A carb-heavy diet appears to trigger diabetes in an unlucky few, and there is increasing evidence that the saturated-fat issue has been a case of mistaken identity. It’s true that people who go on to develop heart disease have high levels of circulating saturated fatty acids. It turns out, however, that those fatty acids are the output of the body’s own fatty-acid synthesis pathway: they were originally excess carbohydrates, and they have noplace to go. Whether this is a causative mechanism behind atherosclerosis is still unknown, but at best, it appears to be a symptom that a body is in metabolic distress.
So how do we do this?
The adaptation phase is probably the most widely-misunderstood aspect of LCHF. Sometimes called ‘keto’ (short for ketosis), it involves a two-week period of extreme carbohydrate restriction. 25g net carbs is typical. Your body is essentially forced to burn only fat for energy – because nothing else is available. When carbohydrates are cautiously reintroduced, it carries on using that fat-burning pathway.
To achieve adaptation, you’ll go cold turkey on sugar, bread, pasta, potatoes, and ALL other sources of starch. You’ll eat a lot of salads and vegetables. You’ll add fats and oils – that typically means cooking with butter, making dressings with oils, and using fatty cuts of meat. You’ll be using cream instead of milk. You certainly won’t be eating dessert, although jelly (without sugar) is fine.

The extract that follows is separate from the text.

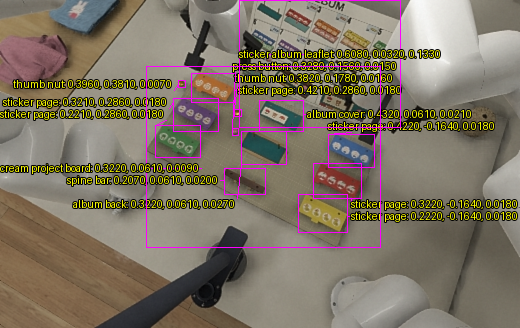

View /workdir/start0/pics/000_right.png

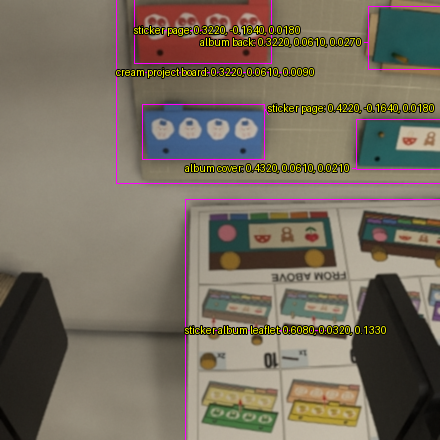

Most people feel slightly uncomfortable during this period. Ketones are excreted in the urine until your body starts to figure out what to do with them (people often use ketone test strips to check this, which indicates things are going according to plan). Although the term ‘keto flu’ is used, it’s nothing like flu: at worst, it’s that mild feeling of malaise that you get when you’re coming down with a cold, and it passes in about 3 days.
Detractors will assert that this is outrageously dangerous, "because ketone bodies acidify the blood". This is nonsense. Your blood pH is buffered, and ketone concentrations are regulated. Unless the buffering action is overwhelmed by an enormous quantity of ketones – something that can happen to diabetics and alcoholics – there is nothing unsafe about ketosis.
The naysayers will also assert that attaining ketosis demands such a boring diet (this is true) that nobody can stick to it for any length of time (also true). However, unless you want to, there is no need to do so for more than a couple of weeks. After that, you’re into a weight-loss phase.
Atkins, in his book, describes an overly-cautious approach to the weight-loss phase. Subsequent research suggests that, once induction has been achieved, most people can eat almost anything as long as they avoid sugar, potatoes, and flour-based products, and they will continue to lose weight. Carrots, fruit, and even things like icecream and chocolate, are OK in moderation.
Once you’ve achieved your desired weight – which will likely happen very rapidly – you’re into the maintenance phase, and here’s where the real magic happens. You’ll find that you no longer WANT to eat things that make you fat. Your appetite is working again. Far from being “impossible to adhere to”, LCHF feels the most natural thing in the world.